THERE IS MUCH RECENT WORK in modernist studies on the material things that surround the people in texts of the period and this has extended, notably in studies by R. S. Koppen and Katherine Joslin, to that material which surrounds them the most closely: the very clothes on their backs. Celia Marshik's At the Mercy of Their Clothes seeks to demonstrate that our view of garments in early-twentieth-century literature has nevertheless not been nearly suspicious enough. In a work of impressive scholarship, Marshik musters sources from a variety of cultural strata, from extant examples of clothing to cultural ephemera and canonical works of modernism, in order to "trace how categories of clothing mediate—and at the most extreme, enrich, damage, or queer—human characters' interactions and sense of self." Marshik's work is distinctive for its tight focus. She controls the potentially ubiquitous subject matter by dealing only with two specific types of garment, the evening gown and the mackintosh, and two well-defined sartorial practices, fancy dress and the used clothing trade. Influenced by the thing theory of Barbara Johnson, Bruno Latour and art historian Alfred Gell, Marshik formulates a distinctly pessimistic take on the relationship of people with these objects. She argues that clothing is so closely related to the sense of self that the inability to exercise full control over it and its associations means that clothing can seem to act as a "quasi-subject" of its own. This serves to make clothing a potential source of great threat, something that "damages, reduces, and even erases subjects."

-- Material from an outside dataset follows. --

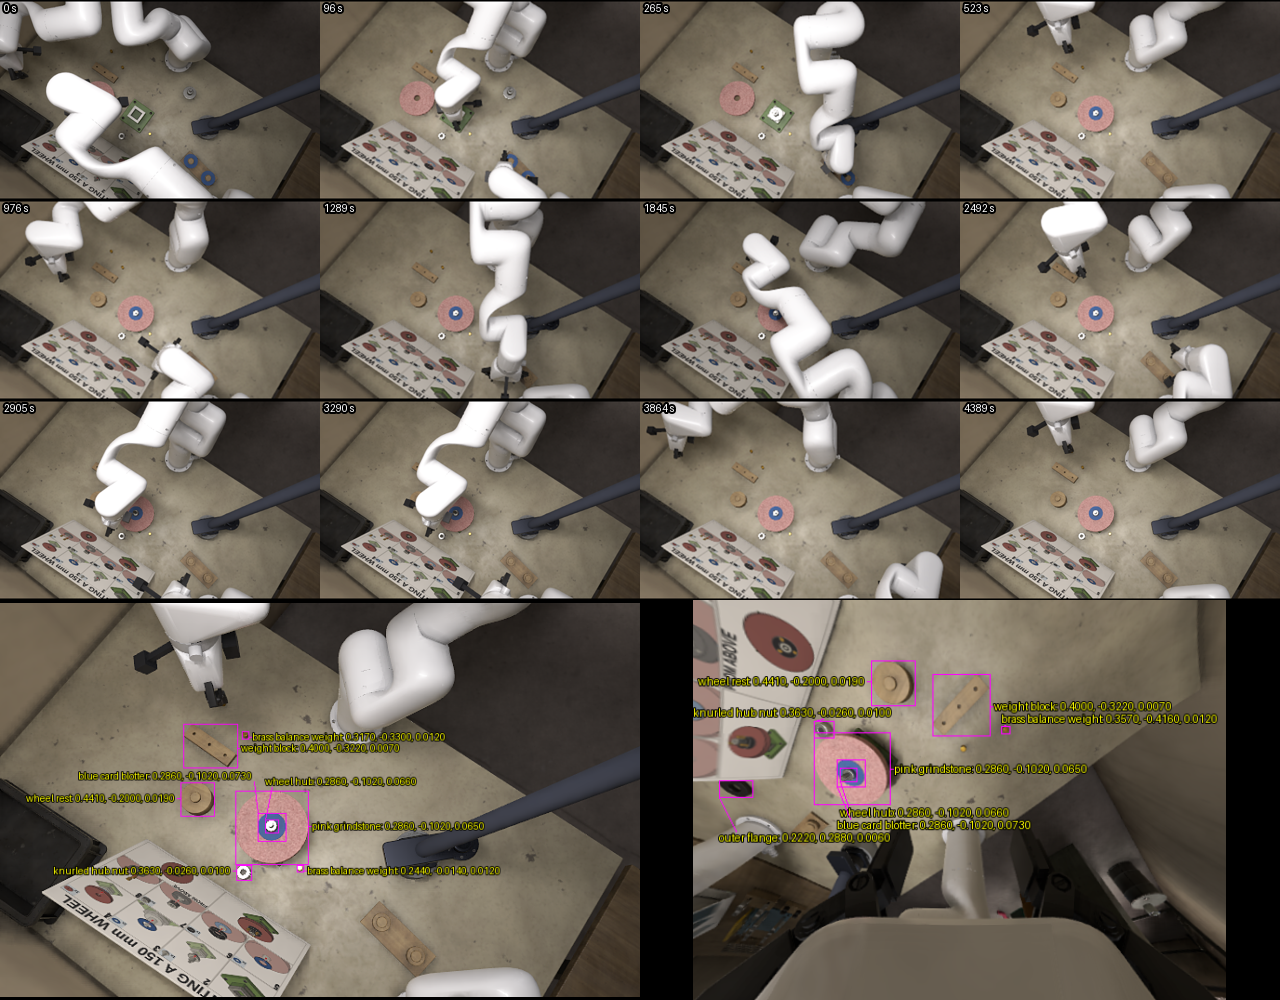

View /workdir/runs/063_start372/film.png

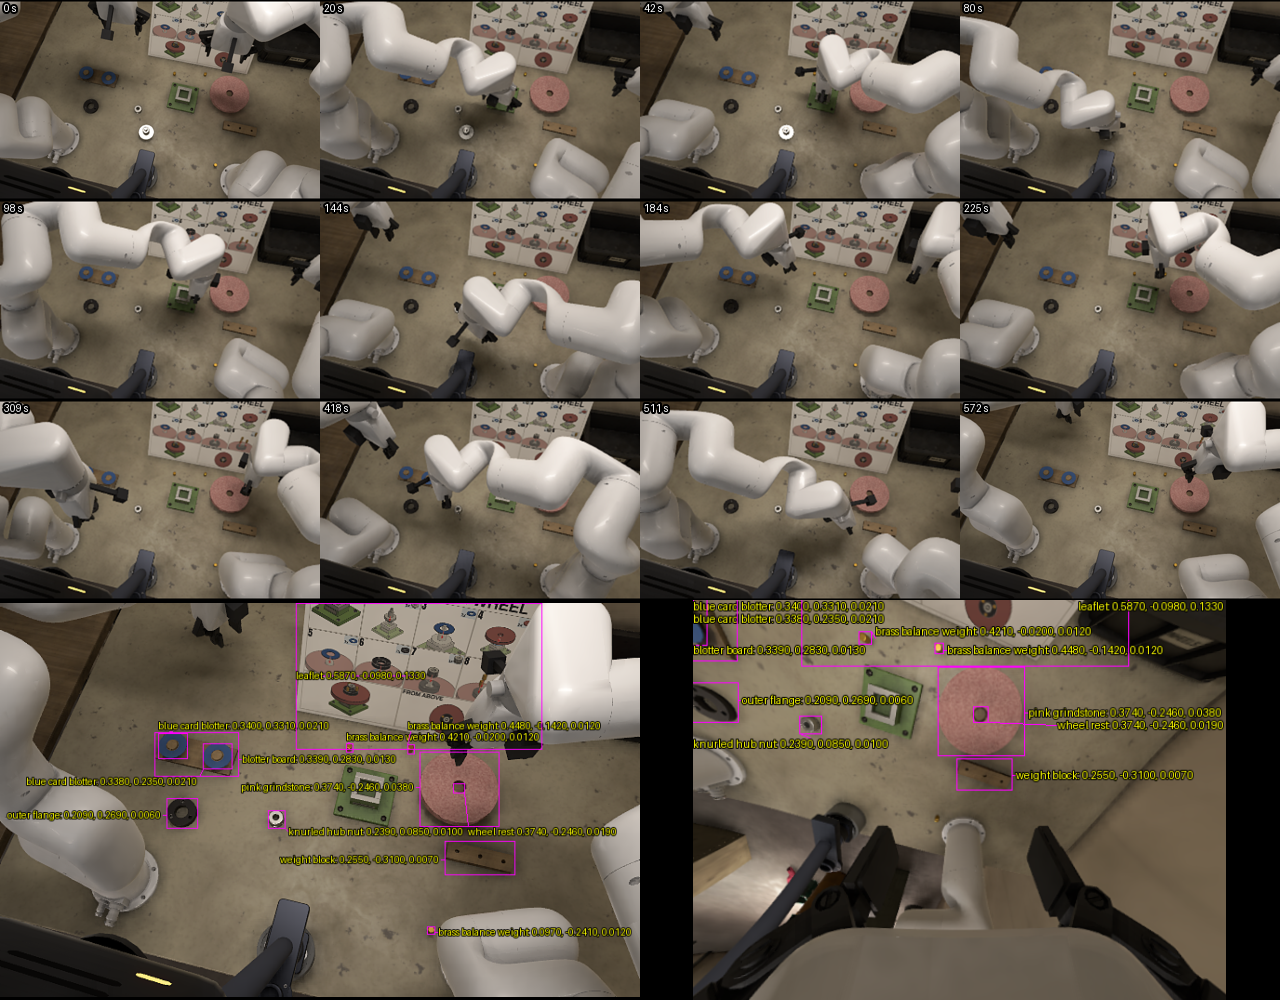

The first case study is that of the evening gown. This piece of fashionable attire became "a temporal, class, and gender node" in the charged conditions of Edwardian consumer culture. Marshik discusses the surprisingly [End Page 138] negative treatment it received in popular culture and demonstrates how predominant characteristics of the dress fed into a set of morbid or threatening associations. Its formality led to a connection with mourning, and its slightness connoted the wearer's vulnerability to dangers physical and social. An impressive array of sources are deployed, and the analysis of "A Ballroom Tragedy," a "what the butler saw" bioscope film featuring scandal and murder in evening dress, is particularly memorable. The turn to highbrow texts late in the chapter is used, as throughout the book, to complicate the general account: professional female writers such as Virginia Woolf and Rebecca West felt the pull of aesthetic pleasure and introduced a note of ambivalence alongside the evening gown's troublesome associations.

The second garment considered is the mackintosh. As the discussion of its early history shows, the mac was from the start hardly easily associated with individualism. Its primary associations before World War I were with poverty and, at best, with being practical attire for children. The advent of the military incarnation of the mac, the trench coat, reinforced this de-individuating character, connecting it with uniform and with technological warfare. Wearers of the mackintosh became "undifferentiated and threatened material." Marshik's analysis of this development starts, surprisingly but convincingly, with wartime advertisements for the garment which encouraged those on the home front to "wear the war." The coat had a different valency in peacetime, however, and its impersonality accrued to a variety of subaltern characters who wore macs. The most extreme example, of course, is Ulysses's man in the mackintosh. This character's identity is for Marshik not so much hidden by his coat as constituted by it; M'Intosh is ultimately a "person/thing assemblage" whose claim to independent subjectivity is compromised as a result.

In the two later chapters, Marshik moves from discussing particular identifiable types of garment to focusing on what could be considered sartorial practices, fancy dress and second-hand clothing. This shift allows her to consider the issues at a slightly higher conceptual level and as such her thing theory argument is the...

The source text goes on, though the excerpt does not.